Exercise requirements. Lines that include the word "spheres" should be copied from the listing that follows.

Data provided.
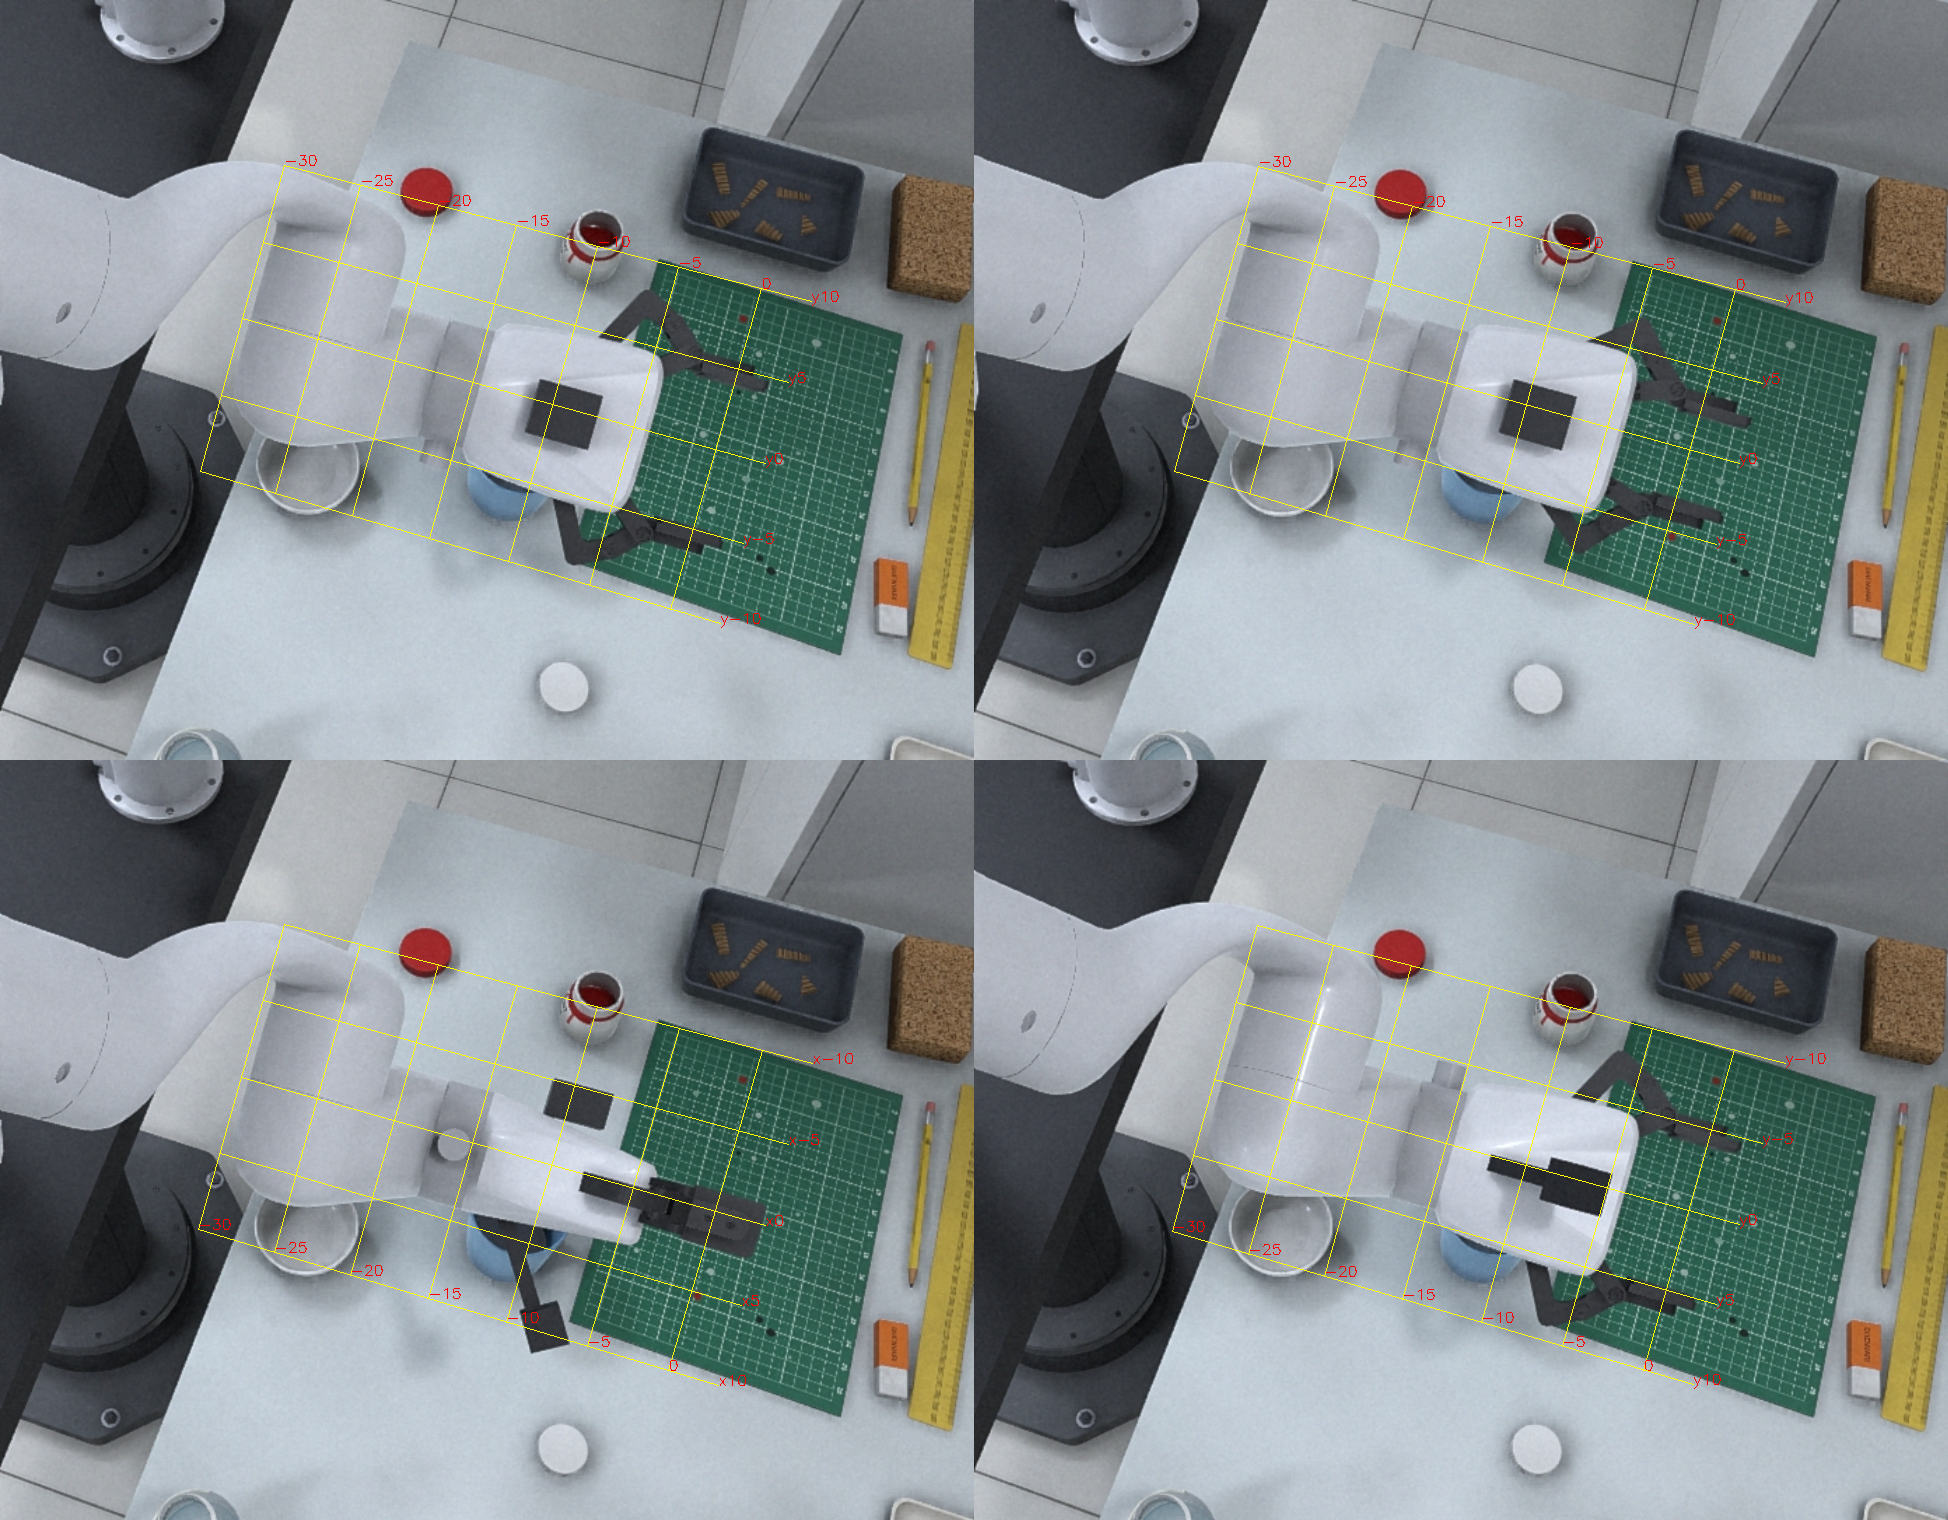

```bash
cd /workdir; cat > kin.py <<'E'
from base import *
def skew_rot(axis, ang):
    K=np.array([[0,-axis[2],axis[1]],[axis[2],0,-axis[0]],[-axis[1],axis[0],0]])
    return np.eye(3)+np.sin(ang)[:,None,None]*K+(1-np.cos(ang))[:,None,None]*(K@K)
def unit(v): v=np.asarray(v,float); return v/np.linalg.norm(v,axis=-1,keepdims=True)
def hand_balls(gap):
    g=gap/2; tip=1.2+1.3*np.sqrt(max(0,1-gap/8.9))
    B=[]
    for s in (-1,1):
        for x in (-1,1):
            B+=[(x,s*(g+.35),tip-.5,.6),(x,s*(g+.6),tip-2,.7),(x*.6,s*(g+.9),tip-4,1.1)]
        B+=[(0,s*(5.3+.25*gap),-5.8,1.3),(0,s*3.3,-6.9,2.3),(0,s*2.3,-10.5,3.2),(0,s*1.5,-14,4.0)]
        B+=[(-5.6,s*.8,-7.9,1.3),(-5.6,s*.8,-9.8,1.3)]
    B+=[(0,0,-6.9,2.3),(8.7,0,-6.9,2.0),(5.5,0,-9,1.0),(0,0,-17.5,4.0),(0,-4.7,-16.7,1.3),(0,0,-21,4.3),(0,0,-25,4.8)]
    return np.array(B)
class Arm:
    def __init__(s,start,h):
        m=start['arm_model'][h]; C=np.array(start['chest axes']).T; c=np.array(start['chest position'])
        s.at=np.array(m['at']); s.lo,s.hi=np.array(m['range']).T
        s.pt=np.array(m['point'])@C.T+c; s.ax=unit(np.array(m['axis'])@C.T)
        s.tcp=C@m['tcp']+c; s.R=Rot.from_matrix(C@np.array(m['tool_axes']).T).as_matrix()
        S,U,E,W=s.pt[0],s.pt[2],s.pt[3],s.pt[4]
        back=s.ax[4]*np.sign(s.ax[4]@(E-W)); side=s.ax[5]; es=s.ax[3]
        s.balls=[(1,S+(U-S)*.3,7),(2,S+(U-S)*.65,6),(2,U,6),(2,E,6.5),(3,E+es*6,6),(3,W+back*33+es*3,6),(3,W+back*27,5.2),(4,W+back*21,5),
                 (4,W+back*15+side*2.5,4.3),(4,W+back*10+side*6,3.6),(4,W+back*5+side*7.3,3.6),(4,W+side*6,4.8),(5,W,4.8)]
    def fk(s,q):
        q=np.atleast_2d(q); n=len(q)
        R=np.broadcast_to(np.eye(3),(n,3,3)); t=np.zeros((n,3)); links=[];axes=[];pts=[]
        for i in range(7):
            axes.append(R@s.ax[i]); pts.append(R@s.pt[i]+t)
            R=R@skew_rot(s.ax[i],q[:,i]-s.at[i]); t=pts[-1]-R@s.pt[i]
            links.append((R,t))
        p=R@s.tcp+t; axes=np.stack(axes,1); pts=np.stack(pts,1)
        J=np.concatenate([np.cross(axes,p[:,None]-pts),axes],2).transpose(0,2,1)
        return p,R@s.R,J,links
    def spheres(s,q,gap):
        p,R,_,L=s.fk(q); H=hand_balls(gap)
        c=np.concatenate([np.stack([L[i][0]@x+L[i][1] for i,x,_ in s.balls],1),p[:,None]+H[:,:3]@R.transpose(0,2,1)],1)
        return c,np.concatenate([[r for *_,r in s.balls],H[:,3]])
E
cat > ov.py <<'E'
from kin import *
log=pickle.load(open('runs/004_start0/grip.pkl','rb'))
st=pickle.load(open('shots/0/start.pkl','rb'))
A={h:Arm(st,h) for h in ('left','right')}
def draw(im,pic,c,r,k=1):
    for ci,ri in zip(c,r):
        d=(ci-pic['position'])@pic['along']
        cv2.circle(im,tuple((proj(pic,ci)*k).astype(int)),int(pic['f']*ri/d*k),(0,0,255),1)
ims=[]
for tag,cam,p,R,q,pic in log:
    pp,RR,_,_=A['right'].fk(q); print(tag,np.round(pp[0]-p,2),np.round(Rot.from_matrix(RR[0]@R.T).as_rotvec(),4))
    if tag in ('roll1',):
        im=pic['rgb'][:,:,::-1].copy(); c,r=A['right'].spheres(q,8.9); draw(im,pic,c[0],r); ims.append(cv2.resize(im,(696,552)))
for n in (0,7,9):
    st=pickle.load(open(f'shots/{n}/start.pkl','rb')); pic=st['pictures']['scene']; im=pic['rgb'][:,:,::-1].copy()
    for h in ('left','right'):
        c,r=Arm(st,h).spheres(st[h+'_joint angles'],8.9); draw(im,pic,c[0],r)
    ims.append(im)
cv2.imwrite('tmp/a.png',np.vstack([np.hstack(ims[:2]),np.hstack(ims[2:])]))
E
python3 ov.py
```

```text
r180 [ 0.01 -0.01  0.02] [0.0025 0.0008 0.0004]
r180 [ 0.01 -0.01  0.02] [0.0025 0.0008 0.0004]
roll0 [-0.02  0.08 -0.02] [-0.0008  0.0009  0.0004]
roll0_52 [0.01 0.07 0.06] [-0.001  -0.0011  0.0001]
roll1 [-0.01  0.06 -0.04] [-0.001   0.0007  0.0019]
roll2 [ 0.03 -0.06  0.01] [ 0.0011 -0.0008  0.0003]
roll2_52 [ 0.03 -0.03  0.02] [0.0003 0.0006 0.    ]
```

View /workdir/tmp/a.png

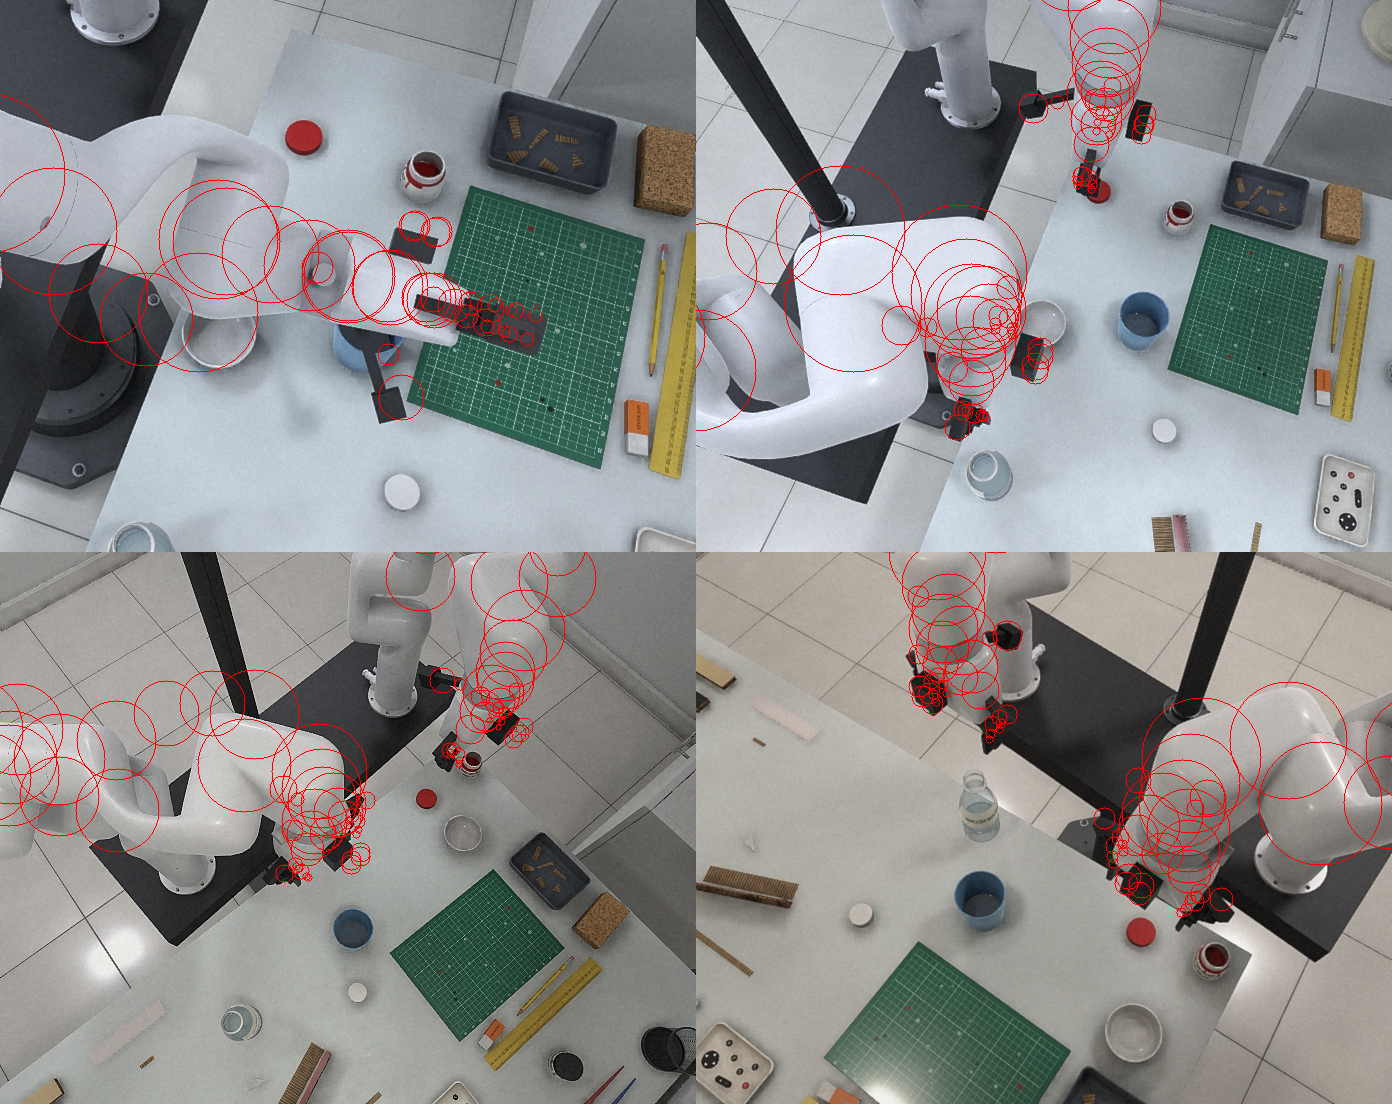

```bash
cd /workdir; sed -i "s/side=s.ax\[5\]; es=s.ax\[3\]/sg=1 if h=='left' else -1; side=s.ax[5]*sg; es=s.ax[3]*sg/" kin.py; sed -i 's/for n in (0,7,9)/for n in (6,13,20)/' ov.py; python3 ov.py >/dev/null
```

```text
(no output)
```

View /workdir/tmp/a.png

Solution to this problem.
    def spheres(s,q,gap):
        im=pic['rgb'][:,:,::-1].copy(); c,r=A['right'].spheres(q,8.9); draw(im,pic,c[0],r); ims.append(cv2.resize(im,(696,552)))
        c,r=Arm(st,h).spheres(st[h+'_joint angles'],8.9); draw(im,pic,c[0],r)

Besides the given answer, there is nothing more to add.